Let $n \geq 3$. Let $z_{i}$ (for $i=1,2,\cdots,n$) be complex numbers. Assume that $z_{k+1} - z_k \ne 0$ for $k=1,2, \cdots, n-1$ and $z_n - z_1 \ne 0$. Show that
$$\sum_{k=1}^{n}\dfrac{|z_{k}|^2}{|z_{k+1}-z_{k}|^2}\ge 1\tag{1},$$
where $z_{n+1}=z_{1}$.
I think can use the Cauchy-Schwarz inequality to solve it. But I think this complex inequality can't hold:
$$\left(\sum_{k=1}^{n}|z_{k}|\right)^2\ge \sum_{k=1}^{n}|z_{k+1}-z_{k}|^2.$$
So how do I prove $(1)$?
On
Too long for a comment. First any two consecutive terms must be different otherwise it leads to division by zero. Next $$\sum_{k=1}^n\frac{|z_k|^2}{|z_{k+1}-z_k|^2}=\sum_{k=1}^n\frac{|z_{k+1}-(z_{k+1}-z_k)|^2}{|z_{k+1}-z_k|^2}\geqslant\sum_{k=1}^n\frac{||z_{k+1}|-|z_{k+1}-z_k||^2}{|z_{k+1}-z_k|^2}$$ by triangle inequality. The last sum is equivalent to $$\sum_{k=1}^n\frac{||z_{k+1}|-|z_{k+1}-z_k||^2}{|z_{k+1}-z_k|^2}=\sum_{k=1}^n\Big(\frac{|z_{k+1}|}{|z_{k+1}-z_k|}-1\Big)^2$$ Therefore it is sufficient to prove the inequality $$\sum_{k=1}^n\Big(\frac{|z_{k+1}|}{|z_{k+1}-z_k|}-1\Big)^2\geqslant 1$$ If this is not the case then for all $k$ we must have $|z_{k+1}|<2|z_{k+1}-z_k|$. Maybe this could lead to some contradictions using also $z_{n+1}=z_1$.
On
Let's try to do $n\ge 4$ at least. Let $x_k=|z_k|$. Then it will suffice to show that $$ \Phi(x)=\sum_k\frac{x_k^2}{(x_k+x_{k+1})^2}\ge 1 $$ Let us consider $\Phi$ on $x_k>0,\sum_k x_k=1$.

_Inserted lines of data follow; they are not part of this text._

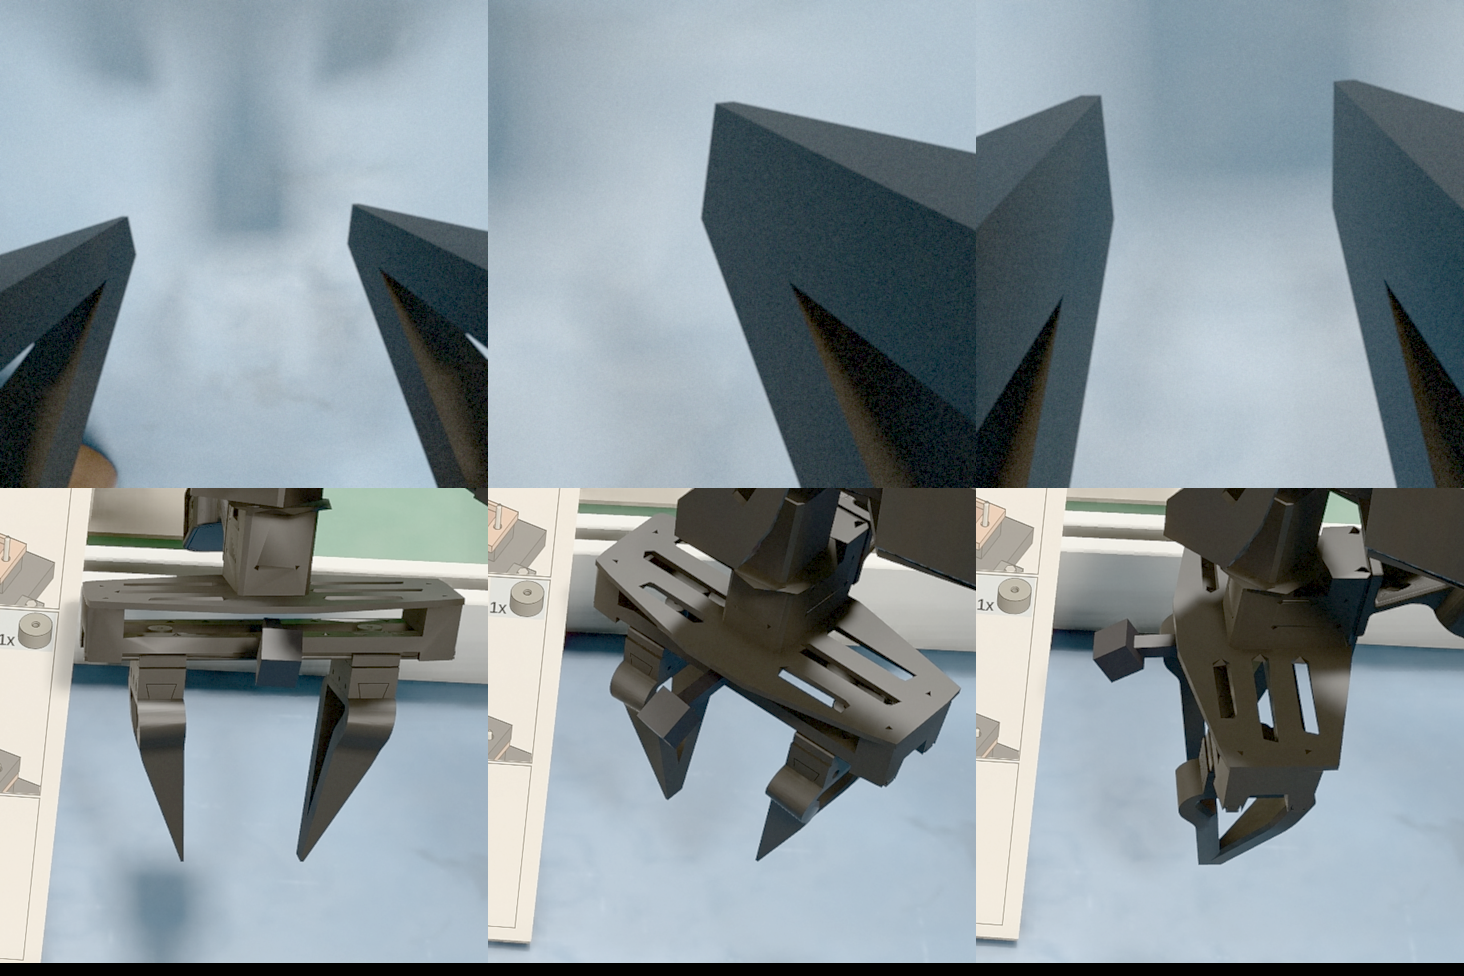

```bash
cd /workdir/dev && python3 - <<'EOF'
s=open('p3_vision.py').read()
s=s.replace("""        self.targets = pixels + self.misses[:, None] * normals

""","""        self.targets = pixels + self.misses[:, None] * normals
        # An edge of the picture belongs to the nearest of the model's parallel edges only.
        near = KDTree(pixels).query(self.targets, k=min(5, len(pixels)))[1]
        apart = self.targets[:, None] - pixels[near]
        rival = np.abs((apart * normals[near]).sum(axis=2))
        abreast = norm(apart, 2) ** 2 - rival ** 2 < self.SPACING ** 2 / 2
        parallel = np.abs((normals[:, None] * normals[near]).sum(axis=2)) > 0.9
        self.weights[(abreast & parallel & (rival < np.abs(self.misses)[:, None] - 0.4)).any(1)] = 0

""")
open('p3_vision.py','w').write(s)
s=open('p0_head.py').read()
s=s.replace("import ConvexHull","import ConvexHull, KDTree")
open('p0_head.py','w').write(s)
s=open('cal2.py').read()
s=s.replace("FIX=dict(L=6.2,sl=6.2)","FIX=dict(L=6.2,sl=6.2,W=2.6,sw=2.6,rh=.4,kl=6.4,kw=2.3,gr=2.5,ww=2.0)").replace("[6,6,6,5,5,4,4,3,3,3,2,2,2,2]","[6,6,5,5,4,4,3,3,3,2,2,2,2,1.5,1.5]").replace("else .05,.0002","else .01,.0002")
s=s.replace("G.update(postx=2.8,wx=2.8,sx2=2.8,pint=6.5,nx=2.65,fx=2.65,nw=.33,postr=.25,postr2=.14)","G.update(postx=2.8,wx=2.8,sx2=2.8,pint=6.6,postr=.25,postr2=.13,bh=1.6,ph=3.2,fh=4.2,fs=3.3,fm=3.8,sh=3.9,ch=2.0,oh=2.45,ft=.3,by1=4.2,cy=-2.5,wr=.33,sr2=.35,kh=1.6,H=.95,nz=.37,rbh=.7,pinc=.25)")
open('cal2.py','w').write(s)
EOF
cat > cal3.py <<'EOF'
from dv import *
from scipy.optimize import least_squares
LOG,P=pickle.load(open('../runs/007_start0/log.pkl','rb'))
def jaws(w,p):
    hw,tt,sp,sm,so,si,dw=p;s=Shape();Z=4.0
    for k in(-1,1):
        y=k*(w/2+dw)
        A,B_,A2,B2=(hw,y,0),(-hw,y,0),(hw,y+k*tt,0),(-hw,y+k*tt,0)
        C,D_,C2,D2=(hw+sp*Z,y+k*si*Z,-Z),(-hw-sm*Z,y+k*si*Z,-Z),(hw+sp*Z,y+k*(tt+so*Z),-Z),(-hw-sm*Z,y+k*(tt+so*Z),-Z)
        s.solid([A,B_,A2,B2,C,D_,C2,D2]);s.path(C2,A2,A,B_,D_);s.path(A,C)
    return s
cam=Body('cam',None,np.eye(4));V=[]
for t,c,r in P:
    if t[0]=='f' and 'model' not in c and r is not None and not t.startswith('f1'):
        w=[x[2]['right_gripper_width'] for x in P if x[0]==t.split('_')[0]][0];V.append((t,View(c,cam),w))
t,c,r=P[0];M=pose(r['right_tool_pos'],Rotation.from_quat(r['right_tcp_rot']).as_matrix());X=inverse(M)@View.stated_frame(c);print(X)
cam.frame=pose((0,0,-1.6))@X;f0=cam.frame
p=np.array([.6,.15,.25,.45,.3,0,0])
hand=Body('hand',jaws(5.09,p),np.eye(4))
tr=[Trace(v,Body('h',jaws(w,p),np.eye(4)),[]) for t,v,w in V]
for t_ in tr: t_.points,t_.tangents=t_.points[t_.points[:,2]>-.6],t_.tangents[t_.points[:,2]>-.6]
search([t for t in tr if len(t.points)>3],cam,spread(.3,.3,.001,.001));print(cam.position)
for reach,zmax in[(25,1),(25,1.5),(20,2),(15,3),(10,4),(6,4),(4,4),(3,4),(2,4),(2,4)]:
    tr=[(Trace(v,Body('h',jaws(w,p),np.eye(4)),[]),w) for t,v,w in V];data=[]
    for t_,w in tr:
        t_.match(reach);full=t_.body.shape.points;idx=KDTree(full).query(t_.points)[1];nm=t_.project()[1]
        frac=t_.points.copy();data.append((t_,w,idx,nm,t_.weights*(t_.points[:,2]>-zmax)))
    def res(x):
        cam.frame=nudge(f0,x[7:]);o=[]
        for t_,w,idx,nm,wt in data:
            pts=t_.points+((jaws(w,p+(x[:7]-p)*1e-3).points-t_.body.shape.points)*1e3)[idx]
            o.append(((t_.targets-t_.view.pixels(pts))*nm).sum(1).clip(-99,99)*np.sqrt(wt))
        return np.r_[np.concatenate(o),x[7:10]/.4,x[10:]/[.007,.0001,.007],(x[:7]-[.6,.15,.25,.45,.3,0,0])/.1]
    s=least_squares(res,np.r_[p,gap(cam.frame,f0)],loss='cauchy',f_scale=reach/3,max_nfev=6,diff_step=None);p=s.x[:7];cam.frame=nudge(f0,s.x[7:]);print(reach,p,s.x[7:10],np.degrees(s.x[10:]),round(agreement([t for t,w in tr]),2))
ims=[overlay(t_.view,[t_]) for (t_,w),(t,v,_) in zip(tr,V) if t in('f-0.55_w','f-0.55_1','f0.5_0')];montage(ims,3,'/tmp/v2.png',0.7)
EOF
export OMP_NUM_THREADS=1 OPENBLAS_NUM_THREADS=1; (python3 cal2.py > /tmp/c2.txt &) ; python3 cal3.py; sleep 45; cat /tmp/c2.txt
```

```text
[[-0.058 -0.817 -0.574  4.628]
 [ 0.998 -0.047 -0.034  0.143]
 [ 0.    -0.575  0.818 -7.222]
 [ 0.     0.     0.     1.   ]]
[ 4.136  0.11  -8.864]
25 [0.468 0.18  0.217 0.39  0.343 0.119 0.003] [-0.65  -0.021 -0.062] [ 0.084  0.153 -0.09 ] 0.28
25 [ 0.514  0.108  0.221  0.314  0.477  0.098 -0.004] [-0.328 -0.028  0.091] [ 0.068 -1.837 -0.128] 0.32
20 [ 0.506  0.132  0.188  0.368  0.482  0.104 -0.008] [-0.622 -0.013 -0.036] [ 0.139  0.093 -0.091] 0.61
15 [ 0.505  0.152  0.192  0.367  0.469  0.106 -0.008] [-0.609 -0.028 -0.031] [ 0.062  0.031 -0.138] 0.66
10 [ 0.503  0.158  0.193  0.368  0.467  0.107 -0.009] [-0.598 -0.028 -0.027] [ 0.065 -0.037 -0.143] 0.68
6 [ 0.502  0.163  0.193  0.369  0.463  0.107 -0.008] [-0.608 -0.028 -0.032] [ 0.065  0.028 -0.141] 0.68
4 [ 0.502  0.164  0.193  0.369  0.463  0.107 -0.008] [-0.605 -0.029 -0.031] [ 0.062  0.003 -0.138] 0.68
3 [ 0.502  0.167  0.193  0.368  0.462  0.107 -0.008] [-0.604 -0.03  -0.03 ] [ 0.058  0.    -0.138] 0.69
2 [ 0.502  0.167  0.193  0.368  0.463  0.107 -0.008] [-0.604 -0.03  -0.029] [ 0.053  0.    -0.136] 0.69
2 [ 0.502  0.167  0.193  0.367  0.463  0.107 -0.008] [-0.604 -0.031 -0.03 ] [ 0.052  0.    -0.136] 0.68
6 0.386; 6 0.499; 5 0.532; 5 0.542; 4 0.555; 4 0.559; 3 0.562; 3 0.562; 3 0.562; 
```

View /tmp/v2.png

Notice first of all that if $\Phi(x)\le m<1$, then $x$ is separated from the boundary in the sense that $x_k\ge c(m)>0$ for all $k$. Indeed, at least one $x_k\ge 1/n$. Since $m<1$, we must have $x_{k+1}\ge\lambda(m)x_k$ (otherwise one single term is already above $m$. Then $x_{k+2}\ge\lambda(m)x_{k+1}$ and so on over the cycle, so all $x_j\ge n^{-1}\lambda(m)^{n-1}$. Thus, only the critical points are of interest. Also, since the functional is homogeneous of degree $0$, the differential should vanish at the critical points on the whole space, not just along the hyperplane $\sum_k dx_k=0$.
Now, $$ x_{k}\frac{\partial \Phi(x)}{\partial x_k}=2\left[-\frac{x_{k-1}^2x_k}{(x_{k-1}+x_{k})^3}+\frac{x_{k}^2x_{k+1}}{(x_{k}+x_{k+1})^3}\right] $$ which means that at any critical point all ratios $w_k=\frac{x_{k+1}}{x_k}$ are roots of $(1+w)^3=sw$ with some common $s>0$.
Now comes some casework. Notice that this equation can have only two positive roots (the LHS is strictly convex). When $s=8$, $w=1$ is a root and it is the larger one (because the tangent line to $(1+w)^3$ at $w=1$ has slope $12>8$. Thus, when $s<8$, both roots are below $1$, which makes this case impossible because then $x_k$ would decrease over the cycle. When $s=8$, the only option is to have all $w_k=1$, which results in $\Phi(x)=\frac n4\ge 1$ as long as $n\ge 4$. So the only interesting case is $s>8$ when there are two roots $y<1<z$. Notice that we cannot use $z$ every time (there are no strictly increasing cycles). If we use $y$ at least once, we have
$$
\Phi(x)\ge \frac{1}{(1+y)^2}+\frac{n-1}{(1+z)^2}
=
\frac{1}{(1+y)^2}+\frac{(n-1)(1+z)}{(1+z)^3}
\\ \ge
\frac{1}{(1+y)^2}+\frac{3z}{(1+z)^3}=\frac{1}{(1+y)^2}+\frac 3s\,.
$$
If we show that the last expression is above $1$, we are done.
To this end, it will suffice to show that $(1+y)^3<sy$ for $y=\sqrt{\frac s{s-3}}-1$ (the value that makes the expression we are interested in exactly $1$. This rewrites as $$ s\left(\sqrt{\frac s{s-3}}-1\right)>\sqrt{\frac s{s-3}}^3\,, $$ then $$ \left(s-\frac s{s-3}\right)\sqrt{\frac s{s-3}}>s $$ and, denoting $t=\frac 1{s-3}<\frac 15$, $$ (1-t)\sqrt{1+3t}> 1\,, $$ or, finally, $$ (1-t)^2(1+3t)=1+t-5t^2+3t^3> 1\,, $$ which is obvious for $0<t<\frac 15$.
Not a proof, but here are some ideas.
Note that if $z_k=0$ for any $k$, the inequality holds trivially. So we may assume $z_k\ne0$ for all $k$. Then, $$\tag1 \sum_{k=1}^{n}\dfrac{|z_{k}|^2}{|z_{k+1}-z_{k}|^2} =\sum_{k=1}^{n}\dfrac{1}{|\frac{z_{k+1}}{z_{k}}-1|^2}. $$ Thus the inequality may be rewritten as $$\tag2 \sum_{k=1}^{n}\dfrac{1}{|\alpha_{k}-1|^2}\ge 1, $$ where $\alpha_1\cdots\alpha_n=1$.
If $|\alpha_k-1|<1$ for any $k$, then $(2)$ holds trivially. So we may further assume that $|\alpha_k-1|\geq1$ for all $k$.